愛と勇気とお金の等価交換を実現する「actcoin」が目指す世界

インタビュー

 Love Tech Media読者の中には、ボランティア含めた社会貢献活動に興味のある方も多いのではないだろうか。

 では実際にボランティア参加などアクションにつなげた方、もしくはアクションを起こし”続けている”という方は、どれだけいらっしゃるだろうか。そうなってくると、人数がグッと減るのではないかと予想する。

 そう、社会貢献活動への昨今の注目度合いとは裏腹に、個人ないし団体がサステイナブルに活動参画できる環境が整っていないのが、現状の課題であると言える。1〜2回ボランティアに参加したけど、それで終わってしまったという方が多いのも、ある意味で仕方のないことだろう。

 そんな背景から登場したのがactcoin(アクトコイン)プロジェクトである。

 「より良い世界をつくるために、愛と勇気とお金の等価交換を実現」することを目指したものだという。一体どのようなプロジェクトなのか、2月19日に開催された説明会に参加してみた。

actcoinは仮想通貨ではなくトークン

 この日の説明は、actcoinを開発・運営するソーシャルアクションカンパニー株式会社代表取締役CEOの佐藤正隆(さとうまさたか)氏により進められた。

actcoinは、ボランティア活動への参加や寄付など、個人の社会貢献活動に対して独自のトークンを付与する無料オンラインサービスです。

 つまりこういうことだ。

 ユーザーはまずactcoinの会員としてアプリ上で登録し、教育・福祉・国際協力など様々なテーマで活動する非営利団体、行政および企業のプロジェクトに参加・寄付することができる。

 ボランティアやセミナーといったアプリに登録されているプロジェクトに参加すると1時間あたり1,000コイン、プロジェクトをSNSでシェアすると100コイン、団体へ寄付すると寄付金額の10%分のコインを、それぞれもらうことができるという。

 さらにはactcoinができる前に寄付した分についても、個人名義であれば、寄付を証明できるものを提示することで、その金額に応じたactcoinが付与されるという。

 個人の社会貢献活動が、コインとして”見える化”されるというわけだ。

 そもそもこのactcoin、コインというからには仮想通貨の一種なのだろうか。

actcoinは仮想通貨ではなく、あくまでトークン(※)です。

※トークン:硬貨の代わりに用いられる代用貨幣のこと(Wikipediaより)

 そう、actcoinは社会貢献アクションにだけ付与する代用ポイントのようなものであり、仮想通貨のように売買したり、現時点で換金できるものではないという。

ブロックチェーン3.0のプロダクト

2018年4月11日 総務省 自治体ポイントに関する検討会「ブロックチェーンの将来性と応用分野」より転載。
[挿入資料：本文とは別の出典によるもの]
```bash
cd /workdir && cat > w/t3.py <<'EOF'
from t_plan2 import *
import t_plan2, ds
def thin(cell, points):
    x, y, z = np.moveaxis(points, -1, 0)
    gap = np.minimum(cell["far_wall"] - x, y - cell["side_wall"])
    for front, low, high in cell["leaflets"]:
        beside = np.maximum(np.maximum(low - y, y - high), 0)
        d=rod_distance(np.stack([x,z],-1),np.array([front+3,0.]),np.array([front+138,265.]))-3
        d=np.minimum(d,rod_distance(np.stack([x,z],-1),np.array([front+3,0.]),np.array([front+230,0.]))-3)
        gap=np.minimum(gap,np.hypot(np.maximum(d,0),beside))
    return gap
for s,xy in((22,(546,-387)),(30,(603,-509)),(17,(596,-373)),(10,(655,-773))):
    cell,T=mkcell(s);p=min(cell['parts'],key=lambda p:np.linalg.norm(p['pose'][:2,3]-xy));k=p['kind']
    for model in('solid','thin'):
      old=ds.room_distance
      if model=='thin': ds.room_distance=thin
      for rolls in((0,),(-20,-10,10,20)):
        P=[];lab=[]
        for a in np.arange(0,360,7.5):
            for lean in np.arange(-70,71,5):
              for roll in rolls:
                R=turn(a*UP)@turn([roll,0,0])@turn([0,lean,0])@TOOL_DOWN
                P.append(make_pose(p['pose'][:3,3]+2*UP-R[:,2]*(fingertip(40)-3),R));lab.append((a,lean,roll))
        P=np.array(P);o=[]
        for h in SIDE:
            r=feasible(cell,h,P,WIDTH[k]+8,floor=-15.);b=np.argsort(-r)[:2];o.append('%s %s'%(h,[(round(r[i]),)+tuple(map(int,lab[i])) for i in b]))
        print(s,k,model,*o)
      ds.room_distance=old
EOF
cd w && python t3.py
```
actcoinは上図の非金融分野(ブロックチェーン3.0)の領域に属するプロジェクトである。

 actcoinはブロックチェーン技術を活用して構築されたサービスだ。

 その仕組みは世界でも珍しく、アジア発ブロックチェーン3.0のプラットフォーム「REXX」のサイドチェーン第1号トークンとして開始されたものだという。

 ビットコインなど仮想通貨をメインとするブロックチェーン1.0トレンド、主に金融分野での活用をメインとするブロックチェーン2.0トレンド、そしてその先にある医療情報や不動産所有といった非金融分野における活用をメインとするブロックチェーン3.0トレンドの中において、actcoinはさらに実際に動くものとして社会実装されている貴重なプロジェクトでもある。

 同社が調べた限りにおいて「ブロックチェーン技術を活用して個人の社会貢献活動を可視化する」サービスは国内初であり、その先進性から、環境省からの問い合わせを通じて先日、日本版ナッジ・ユニットへの連絡会議で事例発表をしたという。

 行政からも非常に注目されているプロジェクトであると言えるだろう。

3つの”見える化”と、潜在的な社会貢献意欲の掘り起こし

 actcoinの企画は2018年1月に立ち上がり、同年5月には現在の会社法人として設立された。設立の背景には、大きく2つの目的があったという。

まず一つ目は、ソーシャルセクターにおける3つの”見える化”を実現したいと考えたからです。個人の社会貢献の見える化企業とNPO活動の見える化、そして参加者全員で起こすインパクトの見える化です。

 特に2つ目の「NPO活動の見える化」について、佐藤氏の本業における原体験があったという。佐藤氏はこのプロジェクトとは別に、2008年よりリタワークス株式会社という大阪にある会社の代表も務めており、そこで病院やNPO法人などの非営利業界に対してITソリューションを提供してきた。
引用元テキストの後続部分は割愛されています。